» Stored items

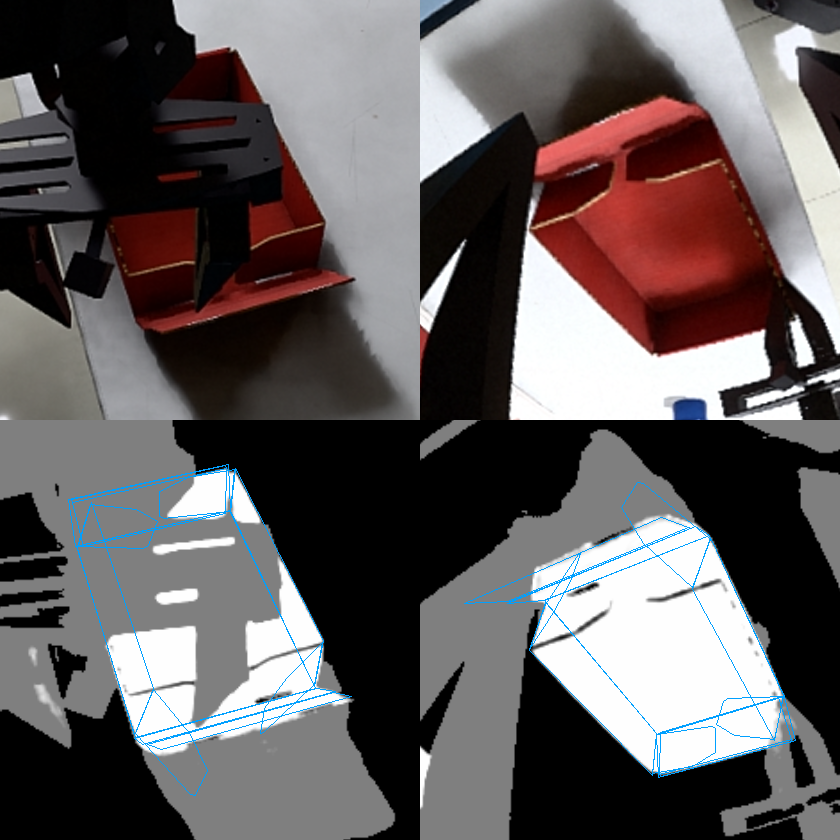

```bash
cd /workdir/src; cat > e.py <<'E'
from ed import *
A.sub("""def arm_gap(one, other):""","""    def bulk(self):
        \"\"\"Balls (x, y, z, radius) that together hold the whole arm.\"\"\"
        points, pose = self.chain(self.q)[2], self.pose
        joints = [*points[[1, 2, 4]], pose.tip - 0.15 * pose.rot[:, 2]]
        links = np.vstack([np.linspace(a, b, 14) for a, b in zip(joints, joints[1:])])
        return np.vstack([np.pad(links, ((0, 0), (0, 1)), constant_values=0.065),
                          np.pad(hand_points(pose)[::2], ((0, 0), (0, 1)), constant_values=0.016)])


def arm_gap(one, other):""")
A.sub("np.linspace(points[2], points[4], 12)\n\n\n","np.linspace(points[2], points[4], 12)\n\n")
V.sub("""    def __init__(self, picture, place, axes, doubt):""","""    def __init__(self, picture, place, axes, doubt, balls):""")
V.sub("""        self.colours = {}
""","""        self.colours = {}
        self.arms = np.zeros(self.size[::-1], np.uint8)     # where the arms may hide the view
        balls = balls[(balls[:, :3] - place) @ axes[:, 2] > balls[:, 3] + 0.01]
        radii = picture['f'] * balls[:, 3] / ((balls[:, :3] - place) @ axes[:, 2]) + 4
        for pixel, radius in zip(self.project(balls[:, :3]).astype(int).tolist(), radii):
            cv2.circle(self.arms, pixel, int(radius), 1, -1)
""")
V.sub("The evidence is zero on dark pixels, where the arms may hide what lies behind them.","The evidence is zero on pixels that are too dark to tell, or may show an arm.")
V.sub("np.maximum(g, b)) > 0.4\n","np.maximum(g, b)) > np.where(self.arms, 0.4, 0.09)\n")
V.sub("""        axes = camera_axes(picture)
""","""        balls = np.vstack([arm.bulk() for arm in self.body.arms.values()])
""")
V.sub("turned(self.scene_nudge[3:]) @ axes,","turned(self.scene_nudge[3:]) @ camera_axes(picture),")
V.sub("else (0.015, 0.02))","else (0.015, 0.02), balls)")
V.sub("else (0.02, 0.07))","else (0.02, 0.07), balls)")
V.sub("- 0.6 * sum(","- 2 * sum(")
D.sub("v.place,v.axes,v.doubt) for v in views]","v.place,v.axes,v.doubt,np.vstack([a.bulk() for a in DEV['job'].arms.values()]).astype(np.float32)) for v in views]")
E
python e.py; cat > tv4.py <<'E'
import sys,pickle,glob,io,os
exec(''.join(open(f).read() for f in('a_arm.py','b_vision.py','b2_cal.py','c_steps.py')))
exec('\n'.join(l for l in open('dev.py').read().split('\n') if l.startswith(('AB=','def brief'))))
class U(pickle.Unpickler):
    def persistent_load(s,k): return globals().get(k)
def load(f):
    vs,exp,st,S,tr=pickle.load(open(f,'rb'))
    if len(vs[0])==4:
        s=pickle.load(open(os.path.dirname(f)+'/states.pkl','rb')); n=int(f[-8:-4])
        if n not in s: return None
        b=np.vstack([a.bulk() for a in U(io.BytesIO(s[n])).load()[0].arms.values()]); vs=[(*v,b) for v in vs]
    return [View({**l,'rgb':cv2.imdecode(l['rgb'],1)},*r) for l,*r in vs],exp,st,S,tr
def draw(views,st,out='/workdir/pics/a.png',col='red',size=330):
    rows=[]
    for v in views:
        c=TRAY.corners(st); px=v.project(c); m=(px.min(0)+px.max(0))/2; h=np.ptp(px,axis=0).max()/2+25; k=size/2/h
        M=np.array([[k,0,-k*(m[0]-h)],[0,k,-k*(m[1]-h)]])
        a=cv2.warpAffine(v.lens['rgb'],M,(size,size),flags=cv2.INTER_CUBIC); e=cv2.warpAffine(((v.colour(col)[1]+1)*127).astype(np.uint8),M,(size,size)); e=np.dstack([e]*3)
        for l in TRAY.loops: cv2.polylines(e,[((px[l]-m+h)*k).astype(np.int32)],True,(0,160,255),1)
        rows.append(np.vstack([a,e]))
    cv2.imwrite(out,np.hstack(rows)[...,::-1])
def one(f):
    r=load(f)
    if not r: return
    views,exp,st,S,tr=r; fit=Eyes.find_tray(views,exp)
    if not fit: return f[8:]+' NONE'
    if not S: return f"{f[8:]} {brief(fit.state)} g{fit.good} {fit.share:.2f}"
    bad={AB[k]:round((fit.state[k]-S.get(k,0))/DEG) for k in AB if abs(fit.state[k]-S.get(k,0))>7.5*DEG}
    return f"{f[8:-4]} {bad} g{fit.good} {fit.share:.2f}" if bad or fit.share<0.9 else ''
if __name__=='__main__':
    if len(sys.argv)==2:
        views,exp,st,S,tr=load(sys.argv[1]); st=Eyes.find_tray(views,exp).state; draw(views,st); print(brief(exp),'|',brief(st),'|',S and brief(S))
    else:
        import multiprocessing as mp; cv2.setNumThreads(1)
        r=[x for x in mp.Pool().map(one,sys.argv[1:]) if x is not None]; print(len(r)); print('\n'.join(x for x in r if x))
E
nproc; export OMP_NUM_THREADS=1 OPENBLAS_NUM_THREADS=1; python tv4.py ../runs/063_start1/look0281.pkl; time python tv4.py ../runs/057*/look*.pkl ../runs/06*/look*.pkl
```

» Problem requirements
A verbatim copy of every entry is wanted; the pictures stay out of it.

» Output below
```bash
cd /workdir/src; cat > e.py <<'E'
from ed import *
A.sub("""def arm_gap(one, other):""","""    def bulk(self):
        \"\"\"Balls (x, y, z, radius) that together hold the whole arm.\"\"\"
        points, pose = self.chain(self.q)[2], self.pose
        joints = [*points[[1, 2, 4]], pose.tip - 0.15 * pose.rot[:, 2]]
        links = np.vstack([np.linspace(a, b, 14) for a, b in zip(joints, joints[1:])])
        return np.vstack([np.pad(links, ((0, 0), (0, 1)), constant_values=0.065),
                          np.pad(hand_points(pose)[::2], ((0, 0), (0, 1)), constant_values=0.016)])


def arm_gap(one, other):""")
A.sub("np.linspace(points[2], points[4], 12)\n\n\n","np.linspace(points[2], points[4], 12)\n\n")
V.sub("""    def __init__(self, picture, place, axes, doubt):""","""    def __init__(self, picture, place, axes, doubt, balls):""")
V.sub("""        self.colours = {}
""","""        self.colours = {}
        self.arms = np.zeros(self.size[::-1], np.uint8)     # where the arms may hide the view
        balls = balls[(balls[:, :3] - place) @ axes[:, 2] > balls[:, 3] + 0.01]
        radii = picture['f'] * balls[:, 3] / ((balls[:, :3] - place) @ axes[:, 2]) + 4
        for pixel, radius in zip(self.project(balls[:, :3]).astype(int).tolist(), radii):
            cv2.circle(self.arms, pixel, int(radius), 1, -1)
""")
V.sub("The evidence is zero on dark pixels, where the arms may hide what lies behind them.","The evidence is zero on pixels that are too dark to tell, or may show an arm.")
V.sub("np.maximum(g, b)) > 0.4\n","np.maximum(g, b)) > np.where(self.arms, 0.4, 0.09)\n")
V.sub("""        axes = camera_axes(picture)
""","""        balls = np.vstack([arm.bulk() for arm in self.body.arms.values()])
""")
V.sub("turned(self.scene_nudge[3:]) @ axes,","turned(self.scene_nudge[3:]) @ camera_axes(picture),")
V.sub("else (0.015, 0.02))","else (0.015, 0.02), balls)")
V.sub("else (0.02, 0.07))","else (0.02, 0.07), balls)")
V.sub("- 0.6 * sum(","- 2 * sum(")
D.sub("v.place,v.axes,v.doubt) for v in views]","v.place,v.axes,v.doubt,np.vstack([a.bulk() for a in DEV['job'].arms.values()]).astype(np.float32)) for v in views]")
E
python e.py; cat > tv4.py <<'E'
import sys,pickle,glob,io,os
exec(''.join(open(f).read() for f in('a_arm.py','b_vision.py','b2_cal.py','c_steps.py')))
exec('\n'.join(l for l in open('dev.py').read().split('\n') if l.startswith(('AB=','def brief'))))
class U(pickle.Unpickler):
    def persistent_load(s,k): return globals().get(k)
def load(f):
    vs,exp,st,S,tr=pickle.load(open(f,'rb'))
    if len(vs[0])==4:
        s=pickle.load(open(os.path.dirname(f)+'/states.pkl','rb')); n=int(f[-8:-4])
        if n not in s: return None
        b=np.vstack([a.bulk() for a in U(io.BytesIO(s[n])).load()[0].arms.values()]); vs=[(*v,b) for v in vs]
    return [View({**l,'rgb':cv2.imdecode(l['rgb'],1)},*r) for l,*r in vs],exp,st,S,tr
def draw(views,st,out='/workdir/pics/a.png',col='red',size=330):
    rows=[]
    for v in views:
        c=TRAY.corners(st); px=v.project(c); m=(px.min(0)+px.max(0))/2; h=np.ptp(px,axis=0).max()/2+25; k=size/2/h
        M=np.array([[k,0,-k*(m[0]-h)],[0,k,-k*(m[1]-h)]])
        a=cv2.warpAffine(v.lens['rgb'],M,(size,size),flags=cv2.INTER_CUBIC); e=cv2.warpAffine(((v.colour(col)[1]+1)*127).astype(np.uint8),M,(size,size)); e=np.dstack([e]*3)
        for l in TRAY.loops: cv2.polylines(e,[((px[l]-m+h)*k).astype(np.int32)],True,(0,160,255),1)
        rows.append(np.vstack([a,e]))
    cv2.imwrite(out,np.hstack(rows)[...,::-1])
def one(f):
    r=load(f)
    if not r: return
    views,exp,st,S,tr=r; fit=Eyes.find_tray(views,exp)
    if not fit: return f[8:]+' NONE'
    if not S: return f"{f[8:]} {brief(fit.state)} g{fit.good} {fit.share:.2f}"
    bad={AB[k]:round((fit.state[k]-S.get(k,0))/DEG) for k in AB if abs(fit.state[k]-S.get(k,0))>7.5*DEG}
    return f"{f[8:-4]} {bad} g{fit.good} {fit.share:.2f}" if bad or fit.share<0.9 else ''
if __name__=='__main__':
    if len(sys.argv)==2:
        views,exp,st,S,tr=load(sys.argv[1]); st=Eyes.find_tray(views,exp).state; draw(views,st); print(brief(exp),'|',brief(st),'|',S and brief(S))
    else:
        import multiprocessing as mp; cv2.setNumThreads(1)
        r=[x for x in mp.Pool().map(one,sys.argv[1:]) if x is not None]; print(len(r)); print('\n'.join(x for x in r if x))
E
nproc; export OMP_NUM_THREADS=1 OPENBLAS_NUM_THREADS=1; python tv4.py ../runs/063_start1/look0281.pkl; time python tv4.py ../runs/057*/look*.pkl ../runs/06*/look*.pkl
```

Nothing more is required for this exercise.